2011-09-28
Michael Kimmel
Institut für Kultur- und Sozialanthropologie, Universität Wien
As cognitive science has begun to study co-regulation in dyads it has largely by-passed cultural systems in martial arts, pair dance, healing, horseback riding, etc., in which improvisation in real-time is enabled by special constraints acquired through prolonged apprenticeship. The benefits of such expert settings can be reaped if we find the right phenomenological methods to tap into what – in part at least – appears a semi-reflexive praxeology. I will present two ongoing projects that apply a method mix of diaries, interviews, and ethnography mainly to Tango argentino, but also Shiatsu, Feldenkrais, and Aikido. My first claim will be that practitioners use semi-conscious imagery to prepare their inner body, posture, and senses for interaction, and to reach out into other bodies or the environment. Thus, various types of imagery regulate the dyad as a whole, i.e. we may speak of imagery in individuals, but imagery not of individuals.
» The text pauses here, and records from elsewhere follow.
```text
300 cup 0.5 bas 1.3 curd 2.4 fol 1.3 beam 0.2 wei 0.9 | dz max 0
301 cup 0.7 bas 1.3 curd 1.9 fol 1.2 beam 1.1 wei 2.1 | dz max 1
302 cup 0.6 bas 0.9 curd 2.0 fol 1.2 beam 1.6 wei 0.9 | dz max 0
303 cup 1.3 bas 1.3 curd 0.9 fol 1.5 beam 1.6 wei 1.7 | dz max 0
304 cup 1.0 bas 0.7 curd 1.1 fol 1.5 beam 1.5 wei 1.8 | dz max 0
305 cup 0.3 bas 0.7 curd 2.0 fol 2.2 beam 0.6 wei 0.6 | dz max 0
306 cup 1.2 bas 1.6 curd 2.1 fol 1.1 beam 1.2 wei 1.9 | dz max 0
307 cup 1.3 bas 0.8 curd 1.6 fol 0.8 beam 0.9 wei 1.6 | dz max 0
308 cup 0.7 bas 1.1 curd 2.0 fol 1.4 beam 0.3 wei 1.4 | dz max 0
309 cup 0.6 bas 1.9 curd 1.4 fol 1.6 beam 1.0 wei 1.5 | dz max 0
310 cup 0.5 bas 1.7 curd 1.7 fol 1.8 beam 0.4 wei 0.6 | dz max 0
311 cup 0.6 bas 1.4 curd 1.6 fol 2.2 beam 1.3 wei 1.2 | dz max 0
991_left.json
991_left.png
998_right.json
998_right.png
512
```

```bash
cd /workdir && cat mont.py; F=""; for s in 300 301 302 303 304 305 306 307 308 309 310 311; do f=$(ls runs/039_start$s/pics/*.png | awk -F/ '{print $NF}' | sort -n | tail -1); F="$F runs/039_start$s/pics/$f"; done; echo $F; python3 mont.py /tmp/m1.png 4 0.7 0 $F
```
A detailed compositional analysis of this imagery and its gradual genesis, often over years, is quite possible, by analyzing multimodal data for image-schematic structures. Next, I will inquire into genuinely improvisational (hence non-scripted) abilities. My dynamic model revolves around the twin-notions of “affordance chains” and strategic “sensing for action”. I propose that, in order to understand how imagery is recruited on the fly, the researcher needs to elicit from the experts (a) a set of represented semi-permanent attractor states, (b) specific node points, and (c) transitional knowledge of how they can be traversed. A brief discussion follows as to whether this model can be applied to all skilled embodied improvisation and what methods different “system designs” may require. Finally, I will present sneak-preview data that triangulates between phenomenology and measurement from tango motion tracking and reflect on the research process in which each method began to cross-buttress the other.